ADALAH kemustahilan KPK bisa melenggang aman memberantas korupsi di saat negara berada dalam kendali kekuasaan politik yang sepenuhnya berada di tangan partai-partai yang tubuhnya terinfeksi virus korupsi. Mustahil pula KPK terlindung aman kelanjutan hidupnya oleh Dewan Perwakilan Rakyat yang dipenuhi oleh perwakilan partai yang selalu meneriakkan retorika anti korupsi namun pada waktu yang sama sebagian kadernya bergelimang suap dan korupsi. Adalah fakta bahwa eksistensi partai selama ini, diakui atau tidak, untuk sebagian bersandar kepada dana hasil korupsi. Dan, partai-partai inilah yang kini sedang mengayun-ayunkan nasib KPK melalui move revisi UU KPK.

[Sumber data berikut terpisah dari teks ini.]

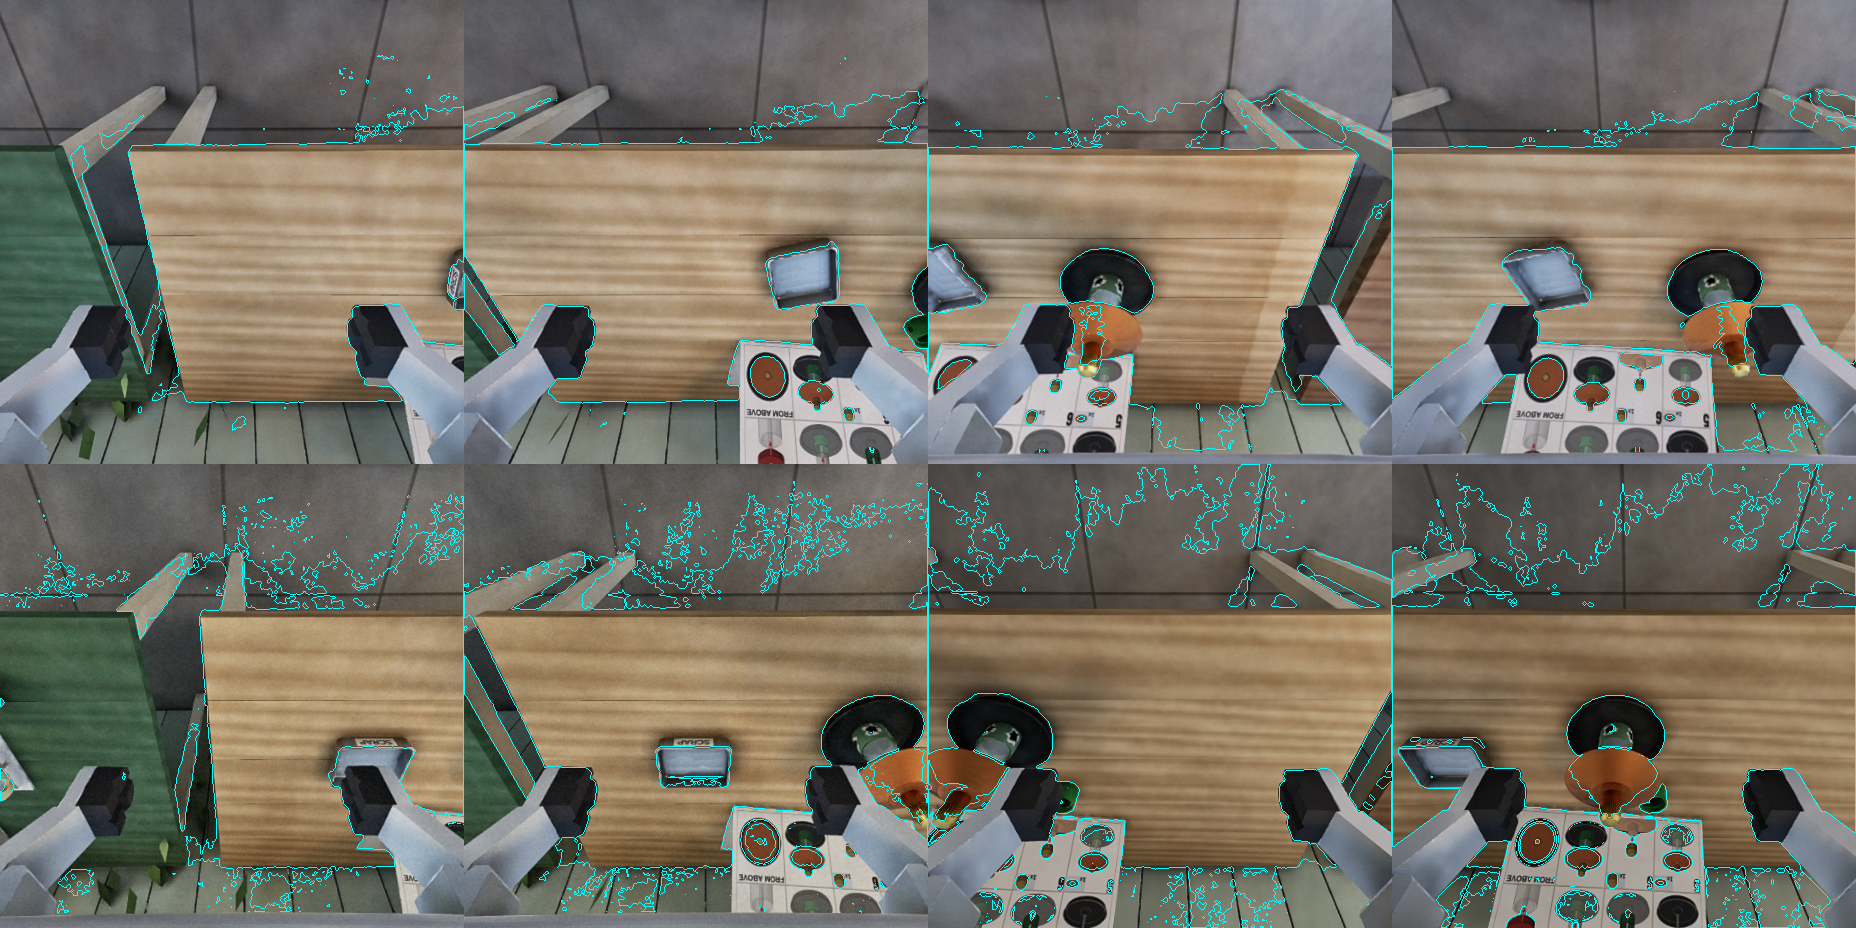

Sama mustahilnya, mengharapkan KPK bisa bekerja optimal sementara ia dibentur kiri-kanan, sehingga kerapkali oleng, baik oleh sebagian (sesama) aparat penegakan hukum, tak terkecuali kalangan advokat, karena tujuan dan kepentingan subjektif yang berbeda. Beberapa lembaga penegakan hukum selama ini, diakui atau tidak, digerogoti korupsi internal. Sekaligus, penyalahgunaan kekuasaan, terutama korupsi dalam penanganan korupsi. Sikap tidak kooperatif, untuk tidak mengatakannya kesengajaan membentur, yang dilakukan Polri terhadap KPK dalam kaitan kasus Korupsi di Korlantas Polri, bisa dilihat dalam konteks ketidakbersihan internal tersebut. Dari pemberitaan pers terbaru, Tempo misalnya, terlontar semacam sinyalemen, tentang kuatnya sikap alert dan alergi Polri terhadap penanganan kasus tersebut oleh KPK. Tak lain karena sejumlah petinggi Polri kuatir kasus itu bisa (atau memang telah?) merambat ke atas sampai level Kapolri.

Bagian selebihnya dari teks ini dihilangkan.